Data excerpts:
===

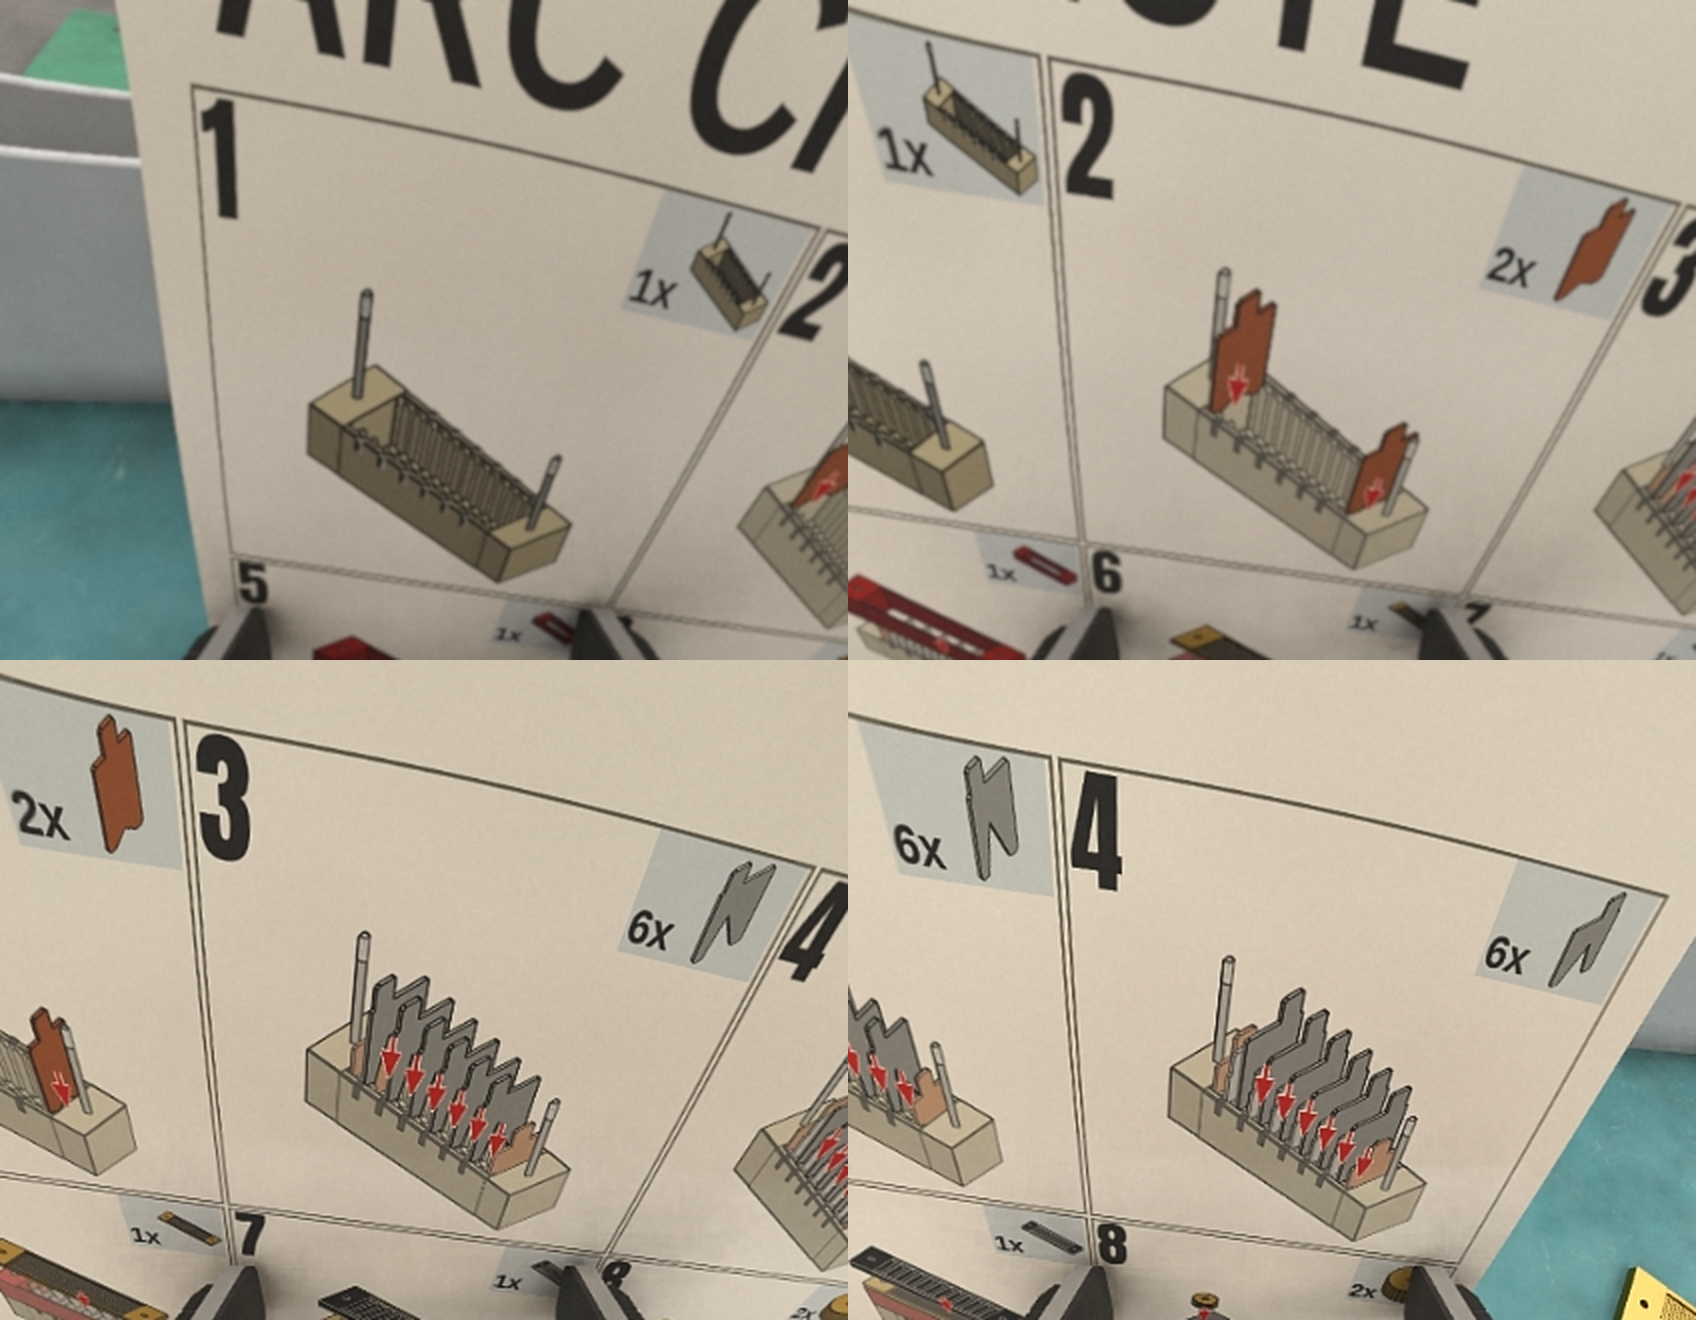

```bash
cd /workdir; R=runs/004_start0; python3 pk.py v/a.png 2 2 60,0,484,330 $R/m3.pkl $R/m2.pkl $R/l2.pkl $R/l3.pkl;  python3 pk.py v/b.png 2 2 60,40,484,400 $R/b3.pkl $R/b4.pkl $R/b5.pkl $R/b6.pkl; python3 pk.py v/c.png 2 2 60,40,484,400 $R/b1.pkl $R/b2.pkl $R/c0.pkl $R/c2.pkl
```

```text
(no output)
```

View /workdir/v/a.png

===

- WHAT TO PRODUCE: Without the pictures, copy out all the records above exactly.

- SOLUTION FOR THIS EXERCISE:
```bash
cd /workdir; R=runs/004_start0; python3 pk.py v/a.png 2 2 60,0,484,330 $R/m3.pkl $R/m2.pkl $R/l2.pkl $R/l3.pkl;  python3 pk.py v/b.png 2 2 60,40,484,400 $R/b3.pkl $R/b4.pkl $R/b5.pkl $R/b6.pkl; python3 pk.py v/c.png 2 2 60,40,484,400 $R/b1.pkl $R/b2.pkl $R/c0.pkl $R/c2.pkl
```

```text
(no output)
```

View /workdir/v/a.png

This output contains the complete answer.